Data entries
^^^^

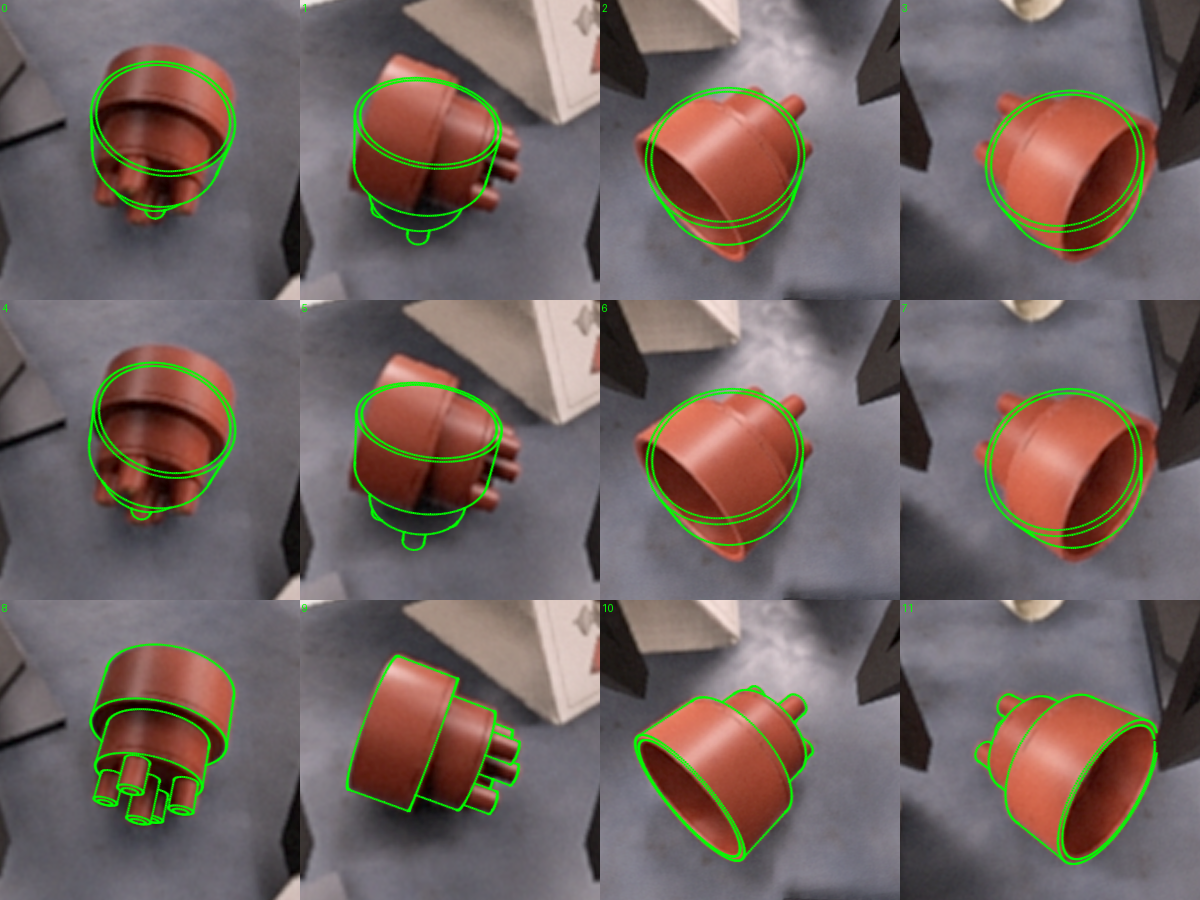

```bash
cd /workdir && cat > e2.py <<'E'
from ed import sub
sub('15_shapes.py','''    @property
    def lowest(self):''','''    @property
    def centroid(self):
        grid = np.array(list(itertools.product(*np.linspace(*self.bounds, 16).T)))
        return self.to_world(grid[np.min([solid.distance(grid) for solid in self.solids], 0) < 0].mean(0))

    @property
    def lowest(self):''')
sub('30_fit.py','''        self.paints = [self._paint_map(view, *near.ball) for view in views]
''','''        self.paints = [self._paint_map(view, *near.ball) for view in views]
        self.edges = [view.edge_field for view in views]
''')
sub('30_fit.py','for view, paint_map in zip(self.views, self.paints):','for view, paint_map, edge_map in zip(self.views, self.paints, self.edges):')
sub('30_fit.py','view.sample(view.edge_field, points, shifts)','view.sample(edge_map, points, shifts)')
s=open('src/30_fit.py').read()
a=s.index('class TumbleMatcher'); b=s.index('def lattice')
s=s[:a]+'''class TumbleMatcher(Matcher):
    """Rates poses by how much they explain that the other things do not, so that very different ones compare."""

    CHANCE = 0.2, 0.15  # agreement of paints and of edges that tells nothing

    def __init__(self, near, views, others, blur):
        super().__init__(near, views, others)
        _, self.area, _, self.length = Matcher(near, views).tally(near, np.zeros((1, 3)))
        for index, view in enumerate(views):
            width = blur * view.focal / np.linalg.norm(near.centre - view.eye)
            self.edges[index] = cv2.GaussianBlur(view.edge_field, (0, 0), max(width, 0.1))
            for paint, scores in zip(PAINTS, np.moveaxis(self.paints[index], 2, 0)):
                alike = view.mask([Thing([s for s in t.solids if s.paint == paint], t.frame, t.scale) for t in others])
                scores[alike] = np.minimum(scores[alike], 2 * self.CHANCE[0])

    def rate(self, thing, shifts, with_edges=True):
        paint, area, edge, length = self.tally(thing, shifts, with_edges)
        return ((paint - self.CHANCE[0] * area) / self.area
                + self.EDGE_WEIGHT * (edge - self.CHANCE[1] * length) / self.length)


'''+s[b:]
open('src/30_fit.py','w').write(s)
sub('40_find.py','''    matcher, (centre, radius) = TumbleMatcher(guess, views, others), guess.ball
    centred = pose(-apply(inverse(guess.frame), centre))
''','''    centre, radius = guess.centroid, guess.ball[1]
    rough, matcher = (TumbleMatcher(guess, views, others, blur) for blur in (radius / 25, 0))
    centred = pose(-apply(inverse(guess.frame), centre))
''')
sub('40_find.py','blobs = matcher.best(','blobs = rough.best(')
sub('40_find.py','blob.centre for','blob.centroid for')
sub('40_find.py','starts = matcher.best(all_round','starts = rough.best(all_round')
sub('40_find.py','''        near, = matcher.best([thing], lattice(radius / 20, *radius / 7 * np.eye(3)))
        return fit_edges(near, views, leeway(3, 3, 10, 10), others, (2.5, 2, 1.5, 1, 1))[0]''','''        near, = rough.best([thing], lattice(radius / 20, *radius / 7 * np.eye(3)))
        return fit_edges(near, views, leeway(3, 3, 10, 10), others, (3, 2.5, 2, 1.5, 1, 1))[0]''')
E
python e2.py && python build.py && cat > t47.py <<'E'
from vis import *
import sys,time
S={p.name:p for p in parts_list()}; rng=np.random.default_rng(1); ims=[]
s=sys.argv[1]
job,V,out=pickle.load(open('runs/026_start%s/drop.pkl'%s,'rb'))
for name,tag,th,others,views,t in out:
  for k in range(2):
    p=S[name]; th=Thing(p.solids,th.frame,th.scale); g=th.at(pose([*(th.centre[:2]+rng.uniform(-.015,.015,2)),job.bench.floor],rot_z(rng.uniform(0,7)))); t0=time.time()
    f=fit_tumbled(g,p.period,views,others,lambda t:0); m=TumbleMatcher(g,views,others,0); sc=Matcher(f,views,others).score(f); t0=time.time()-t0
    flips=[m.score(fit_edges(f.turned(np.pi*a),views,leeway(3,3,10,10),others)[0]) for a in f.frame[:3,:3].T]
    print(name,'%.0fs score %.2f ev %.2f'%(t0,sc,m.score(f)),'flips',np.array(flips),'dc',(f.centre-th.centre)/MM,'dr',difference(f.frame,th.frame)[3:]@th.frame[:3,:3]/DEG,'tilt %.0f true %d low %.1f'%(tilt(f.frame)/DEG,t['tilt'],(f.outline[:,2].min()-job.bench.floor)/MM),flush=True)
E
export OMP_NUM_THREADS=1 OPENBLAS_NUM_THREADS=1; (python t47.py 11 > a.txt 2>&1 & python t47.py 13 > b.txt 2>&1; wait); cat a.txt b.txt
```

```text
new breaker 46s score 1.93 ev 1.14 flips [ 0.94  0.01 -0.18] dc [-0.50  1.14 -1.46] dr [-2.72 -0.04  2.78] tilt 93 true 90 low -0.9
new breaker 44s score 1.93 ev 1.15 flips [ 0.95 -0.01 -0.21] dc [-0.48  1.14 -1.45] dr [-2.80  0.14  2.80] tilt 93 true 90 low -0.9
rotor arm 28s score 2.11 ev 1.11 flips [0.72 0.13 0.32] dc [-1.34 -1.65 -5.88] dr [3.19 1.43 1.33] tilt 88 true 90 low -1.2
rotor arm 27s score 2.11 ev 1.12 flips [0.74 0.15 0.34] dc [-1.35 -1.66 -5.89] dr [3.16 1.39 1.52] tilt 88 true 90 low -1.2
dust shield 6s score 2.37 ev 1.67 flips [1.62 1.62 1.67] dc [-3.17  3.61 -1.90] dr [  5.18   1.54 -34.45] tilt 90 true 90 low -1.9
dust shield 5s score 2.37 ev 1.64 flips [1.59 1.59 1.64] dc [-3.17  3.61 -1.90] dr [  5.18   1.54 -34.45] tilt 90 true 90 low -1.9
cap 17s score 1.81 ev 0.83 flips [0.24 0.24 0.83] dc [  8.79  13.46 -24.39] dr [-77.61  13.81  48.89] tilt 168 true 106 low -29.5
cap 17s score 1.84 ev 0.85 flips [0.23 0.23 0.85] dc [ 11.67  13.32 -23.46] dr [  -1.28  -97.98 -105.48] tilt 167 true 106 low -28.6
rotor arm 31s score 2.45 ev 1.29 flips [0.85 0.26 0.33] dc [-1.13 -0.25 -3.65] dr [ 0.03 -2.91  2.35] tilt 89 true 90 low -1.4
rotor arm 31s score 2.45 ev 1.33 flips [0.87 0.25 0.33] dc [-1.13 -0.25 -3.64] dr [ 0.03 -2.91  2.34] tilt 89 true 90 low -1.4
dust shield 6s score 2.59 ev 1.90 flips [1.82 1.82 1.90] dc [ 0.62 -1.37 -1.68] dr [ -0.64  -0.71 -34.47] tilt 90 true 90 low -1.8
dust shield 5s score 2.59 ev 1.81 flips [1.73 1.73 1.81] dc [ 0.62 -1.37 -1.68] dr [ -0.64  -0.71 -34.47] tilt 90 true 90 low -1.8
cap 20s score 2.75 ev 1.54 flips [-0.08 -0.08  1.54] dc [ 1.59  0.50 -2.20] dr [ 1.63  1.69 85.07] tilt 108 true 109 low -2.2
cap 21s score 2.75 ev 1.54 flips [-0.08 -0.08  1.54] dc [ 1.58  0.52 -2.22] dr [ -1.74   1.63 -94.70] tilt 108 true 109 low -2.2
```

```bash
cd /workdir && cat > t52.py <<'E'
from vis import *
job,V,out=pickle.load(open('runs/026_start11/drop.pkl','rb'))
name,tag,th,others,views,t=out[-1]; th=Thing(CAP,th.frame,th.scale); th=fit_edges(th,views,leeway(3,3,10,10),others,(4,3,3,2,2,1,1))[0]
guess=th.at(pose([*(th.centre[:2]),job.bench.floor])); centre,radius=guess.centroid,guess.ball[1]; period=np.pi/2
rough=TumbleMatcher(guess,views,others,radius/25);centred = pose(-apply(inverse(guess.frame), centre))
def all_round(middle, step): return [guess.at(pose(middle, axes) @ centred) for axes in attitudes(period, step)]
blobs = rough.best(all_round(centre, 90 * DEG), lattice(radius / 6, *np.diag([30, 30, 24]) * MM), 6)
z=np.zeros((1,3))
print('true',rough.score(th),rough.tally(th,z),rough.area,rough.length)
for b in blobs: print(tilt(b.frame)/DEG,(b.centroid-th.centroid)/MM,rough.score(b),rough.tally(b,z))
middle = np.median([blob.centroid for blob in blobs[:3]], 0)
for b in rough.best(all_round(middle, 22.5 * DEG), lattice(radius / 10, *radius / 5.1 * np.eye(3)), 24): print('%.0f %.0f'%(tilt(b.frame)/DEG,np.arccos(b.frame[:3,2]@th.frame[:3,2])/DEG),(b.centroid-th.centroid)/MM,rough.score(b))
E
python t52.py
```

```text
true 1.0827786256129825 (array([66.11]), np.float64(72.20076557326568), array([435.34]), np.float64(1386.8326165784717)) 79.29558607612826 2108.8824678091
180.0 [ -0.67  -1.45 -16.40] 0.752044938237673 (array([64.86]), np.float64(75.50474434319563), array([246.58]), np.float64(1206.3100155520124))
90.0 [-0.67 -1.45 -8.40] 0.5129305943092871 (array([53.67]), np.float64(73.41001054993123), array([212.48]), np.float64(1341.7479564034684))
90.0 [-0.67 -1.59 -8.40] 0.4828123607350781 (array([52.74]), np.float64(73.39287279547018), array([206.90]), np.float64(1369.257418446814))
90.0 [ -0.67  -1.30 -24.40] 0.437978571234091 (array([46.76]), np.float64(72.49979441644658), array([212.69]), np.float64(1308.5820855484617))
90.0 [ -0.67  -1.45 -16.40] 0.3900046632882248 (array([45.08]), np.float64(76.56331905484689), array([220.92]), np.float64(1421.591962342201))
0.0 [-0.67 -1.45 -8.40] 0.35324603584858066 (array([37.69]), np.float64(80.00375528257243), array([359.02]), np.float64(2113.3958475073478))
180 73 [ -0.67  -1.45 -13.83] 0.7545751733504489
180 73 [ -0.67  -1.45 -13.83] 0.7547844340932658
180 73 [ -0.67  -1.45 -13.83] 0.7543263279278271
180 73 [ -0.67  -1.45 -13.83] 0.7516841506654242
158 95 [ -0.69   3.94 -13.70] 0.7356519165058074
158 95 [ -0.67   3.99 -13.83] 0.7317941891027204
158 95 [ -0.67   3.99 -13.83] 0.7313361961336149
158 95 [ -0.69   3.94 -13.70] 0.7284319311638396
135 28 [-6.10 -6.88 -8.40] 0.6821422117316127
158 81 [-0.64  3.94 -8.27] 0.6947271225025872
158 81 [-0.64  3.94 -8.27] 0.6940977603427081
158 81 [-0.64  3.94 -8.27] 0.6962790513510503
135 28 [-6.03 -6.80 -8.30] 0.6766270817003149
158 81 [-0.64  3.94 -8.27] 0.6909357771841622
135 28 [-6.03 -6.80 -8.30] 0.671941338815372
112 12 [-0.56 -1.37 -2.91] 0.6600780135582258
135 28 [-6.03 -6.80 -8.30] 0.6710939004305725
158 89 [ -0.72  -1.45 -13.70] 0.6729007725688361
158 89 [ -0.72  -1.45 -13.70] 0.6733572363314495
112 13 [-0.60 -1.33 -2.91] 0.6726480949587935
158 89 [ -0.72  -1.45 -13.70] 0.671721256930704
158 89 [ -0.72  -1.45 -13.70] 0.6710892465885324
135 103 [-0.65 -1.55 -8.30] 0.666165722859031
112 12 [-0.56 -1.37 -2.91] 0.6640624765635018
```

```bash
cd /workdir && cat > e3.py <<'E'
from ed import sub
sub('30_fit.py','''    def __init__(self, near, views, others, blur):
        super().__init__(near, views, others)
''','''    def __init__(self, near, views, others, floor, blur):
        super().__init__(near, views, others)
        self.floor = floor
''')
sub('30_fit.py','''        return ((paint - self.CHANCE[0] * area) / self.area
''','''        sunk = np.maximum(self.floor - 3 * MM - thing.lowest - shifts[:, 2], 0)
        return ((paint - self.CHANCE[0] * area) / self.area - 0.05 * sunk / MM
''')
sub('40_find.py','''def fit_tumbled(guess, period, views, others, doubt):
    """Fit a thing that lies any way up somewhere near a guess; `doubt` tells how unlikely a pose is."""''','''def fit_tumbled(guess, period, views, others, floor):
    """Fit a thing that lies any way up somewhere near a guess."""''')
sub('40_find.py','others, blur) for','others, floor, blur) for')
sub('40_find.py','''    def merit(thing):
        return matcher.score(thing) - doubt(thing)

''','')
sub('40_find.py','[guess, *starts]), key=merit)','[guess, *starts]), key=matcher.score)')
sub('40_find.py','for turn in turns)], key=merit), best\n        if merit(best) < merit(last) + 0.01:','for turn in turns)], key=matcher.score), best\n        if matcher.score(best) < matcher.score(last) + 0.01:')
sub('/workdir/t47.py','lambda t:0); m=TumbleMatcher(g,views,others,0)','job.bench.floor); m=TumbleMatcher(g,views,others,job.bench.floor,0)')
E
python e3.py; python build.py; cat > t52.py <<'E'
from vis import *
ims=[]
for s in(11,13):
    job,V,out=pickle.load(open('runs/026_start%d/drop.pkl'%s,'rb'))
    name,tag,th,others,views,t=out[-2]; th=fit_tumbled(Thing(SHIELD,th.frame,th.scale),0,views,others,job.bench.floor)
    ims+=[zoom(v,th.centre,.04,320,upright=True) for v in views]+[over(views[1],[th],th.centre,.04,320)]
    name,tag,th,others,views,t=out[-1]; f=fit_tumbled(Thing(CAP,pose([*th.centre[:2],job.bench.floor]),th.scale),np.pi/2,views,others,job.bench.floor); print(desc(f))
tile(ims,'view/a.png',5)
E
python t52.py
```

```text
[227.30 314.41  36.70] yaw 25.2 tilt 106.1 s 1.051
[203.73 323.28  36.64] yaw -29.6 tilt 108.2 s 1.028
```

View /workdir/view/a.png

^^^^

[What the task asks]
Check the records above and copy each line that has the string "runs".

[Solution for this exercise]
job,V,out=pickle.load(open('runs/026_start%s/drop.pkl'%s,'rb'))
job,V,out=pickle.load(open('runs/026_start11/drop.pkl','rb'))
    job,V,out=pickle.load(open('runs/026_start%d/drop.pkl'%s,'rb'))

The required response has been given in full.